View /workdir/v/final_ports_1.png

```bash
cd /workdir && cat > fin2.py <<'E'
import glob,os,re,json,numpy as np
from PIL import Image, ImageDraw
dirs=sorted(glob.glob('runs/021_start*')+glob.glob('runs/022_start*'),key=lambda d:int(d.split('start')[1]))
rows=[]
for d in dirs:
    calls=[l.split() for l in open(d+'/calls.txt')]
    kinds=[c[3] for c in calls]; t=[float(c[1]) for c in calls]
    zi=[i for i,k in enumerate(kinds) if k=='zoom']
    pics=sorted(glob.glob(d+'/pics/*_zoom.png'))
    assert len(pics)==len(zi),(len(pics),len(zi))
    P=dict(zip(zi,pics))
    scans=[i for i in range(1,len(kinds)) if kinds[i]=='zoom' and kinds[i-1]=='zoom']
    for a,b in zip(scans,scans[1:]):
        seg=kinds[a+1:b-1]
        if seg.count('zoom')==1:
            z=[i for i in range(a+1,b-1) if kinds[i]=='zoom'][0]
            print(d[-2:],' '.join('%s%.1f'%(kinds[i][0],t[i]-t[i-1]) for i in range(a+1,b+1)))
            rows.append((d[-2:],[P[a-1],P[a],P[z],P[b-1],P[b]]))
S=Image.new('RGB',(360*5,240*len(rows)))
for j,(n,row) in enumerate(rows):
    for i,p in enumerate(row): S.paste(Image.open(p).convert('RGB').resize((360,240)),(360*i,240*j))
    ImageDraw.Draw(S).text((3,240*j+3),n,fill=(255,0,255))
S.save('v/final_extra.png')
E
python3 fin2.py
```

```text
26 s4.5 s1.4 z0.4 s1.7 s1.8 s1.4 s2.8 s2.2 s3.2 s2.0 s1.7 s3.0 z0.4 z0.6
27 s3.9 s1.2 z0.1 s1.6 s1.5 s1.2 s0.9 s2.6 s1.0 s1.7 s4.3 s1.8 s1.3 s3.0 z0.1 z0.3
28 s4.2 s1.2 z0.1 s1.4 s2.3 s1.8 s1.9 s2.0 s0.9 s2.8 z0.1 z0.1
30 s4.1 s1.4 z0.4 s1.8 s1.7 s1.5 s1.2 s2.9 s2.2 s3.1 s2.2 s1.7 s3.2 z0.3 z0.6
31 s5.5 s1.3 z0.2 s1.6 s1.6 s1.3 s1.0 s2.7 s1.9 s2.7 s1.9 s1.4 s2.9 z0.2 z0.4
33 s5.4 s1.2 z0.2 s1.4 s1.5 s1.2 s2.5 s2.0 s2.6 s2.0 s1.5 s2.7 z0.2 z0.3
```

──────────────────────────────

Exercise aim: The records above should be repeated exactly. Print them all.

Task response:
View /workdir/v/final_ports_1.png

```bash
cd /workdir && cat > fin2.py <<'E'
import glob,os,re,json,numpy as np
from PIL import Image, ImageDraw
dirs=sorted(glob.glob('runs/021_start*')+glob.glob('runs/022_start*'),key=lambda d:int(d.split('start')[1]))
rows=[]
for d in dirs:
    calls=[l.split() for l in open(d+'/calls.txt')]
    kinds=[c[3] for c in calls]; t=[float(c[1]) for c in calls]
    zi=[i for i,k in enumerate(kinds) if k=='zoom']
    pics=sorted(glob.glob(d+'/pics/*_zoom.png'))
    assert len(pics)==len(zi),(len(pics),len(zi))
    P=dict(zip(zi,pics))
    scans=[i for i in range(1,len(kinds)) if kinds[i]=='zoom' and kinds[i-1]=='zoom']
    for a,b in zip(scans,scans[1:]):
        seg=kinds[a+1:b-1]
        if seg.count('zoom')==1:
            z=[i for i in range(a+1,b-1) if kinds[i]=='zoom'][0]
            print(d[-2:],' '.join('%s%.1f'%(kinds[i][0],t[i]-t[i-1]) for i in range(a+1,b+1)))
            rows.append((d[-2:],[P[a-1],P[a],P[z],P[b-1],P[b]]))
S=Image.new('RGB',(360*5,240*len(rows)))
for j,(n,row) in enumerate(rows):
    for i,p in enumerate(row): S.paste(Image.open(p).convert('RGB').resize((360,240)),(360*i,240*j))
    ImageDraw.Draw(S).text((3,240*j+3),n,fill=(255,0,255))
S.save('v/final_extra.png')
E
python3 fin2.py
```

```text
26 s4.5 s1.4 z0.4 s1.7 s1.8 s1.4 s2.8 s2.2 s3.2 s2.0 s1.7 s3.0 z0.4 z0.6
27 s3.9 s1.2 z0.1 s1.6 s1.5 s1.2 s0.9 s2.6 s1.0 s1.7 s4.3 s1.8 s1.3 s3.0 z0.1 z0.3
28 s4.2 s1.2 z0.1 s1.4 s2.3 s1.8 s1.9 s2.0 s0.9 s2.8 z0.1 z0.1
30 s4.1 s1.4 z0.4 s1.8 s1.7 s1.5 s1.2 s2.9 s2.2 s3.1 s2.2 s1.7 s3.2 z0.3 z0.6
31 s5.5 s1.3 z0.2 s1.6 s1.6 s1.3 s1.0 s2.7 s1.9 s2.7 s1.9 s1.4 s2.9 z0.2 z0.4
33 s5.4 s1.2 z0.2 s1.4 s1.5 s1.2 s2.5 s2.0 s2.6 s2.0 s1.5 s2.7 z0.2 z0.3
```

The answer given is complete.